От трепки Мишаню спасла тетя Валя, объяснив, что мальчик не виноват, он вошел в тот возраст, когда хочется во всем разобраться самому. Есть даже такой детский киножурнал «Хочу все знать!». Там всегда в самом начале веселый рисованный человечек разбивает молотком огромный орех, чтобы добраться до ядра знаний. Злодей радостно закивал, мол, это самое он и имел в виду, швыряя камни. Починить маску так и не удалось, в мастерской никто не смог вырезать стекло подходящей формы. Пришлось покупать новую в «Детском мире».
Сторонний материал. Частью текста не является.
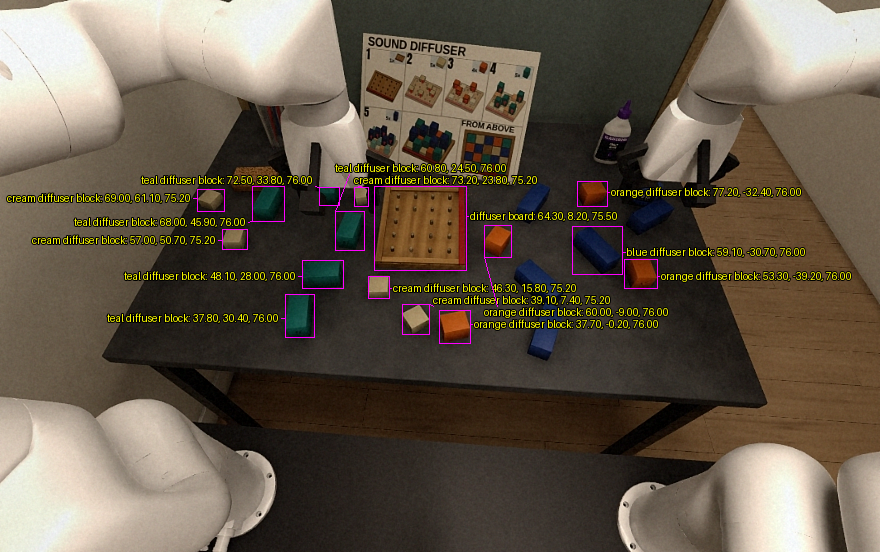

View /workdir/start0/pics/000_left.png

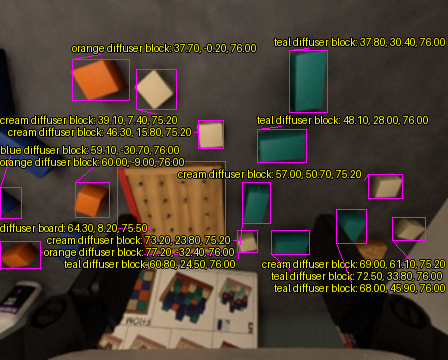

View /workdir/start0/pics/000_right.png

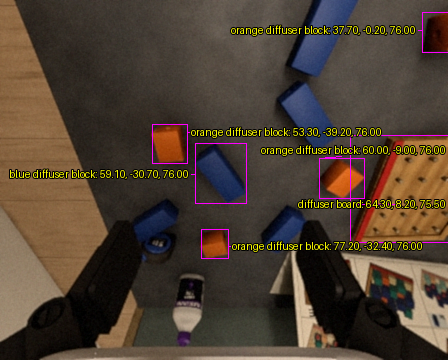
Мы миновали оживленный монастырь. Я подумал, что раньше здесь отдыхали только одни монахи, эксплуатировавшие окрестных крестьян, теперь же поправляют здоровье широкие народные массы, а крестьяне, ставшие колхозниками, имеют возможность продавать у стен в разлив домашнее красное вино по двадцать копеек за стакан, вареную кукурузу, вяленых бычков и малосольные огурчики, пересыпанные укропом. На дощатой танцплощадке, кроме детей, никого не было. Для «танцев-манцев-обжиманцев» еще рано, они требуют мрака, в крайнем случае — полумрака и луны, запутавшейся в черных ветвях. На помосте три девчонки детсадовского возраста бестолково крутились под песенку про невезучего черного кота, лившуюся из алюминиевого колпака, прикрепленного к столбу. Башашкин, посвященный, как музыкант, в тайны советской эстрады, рассказывал, что поначалу эту песню запретили исполнять, решив, будто бы в ней есть тонкий намек на невеселую жизнь евреев в СССР. Потом разрешили, чтобы не поощрять глупые слухи.
Зато на волейбольной площадке, огороженной высоким сетчатым забором, шла жаркая игра. Мяч взлетел над сеткой, и высокий мускулистый мужик в настоящих спартаковских трусах, подпрыгнув, залепил такой гас в самый угол чужой площадки, что соперники даже среагировать не успели, а только потом ругали друг друга за ротозейство.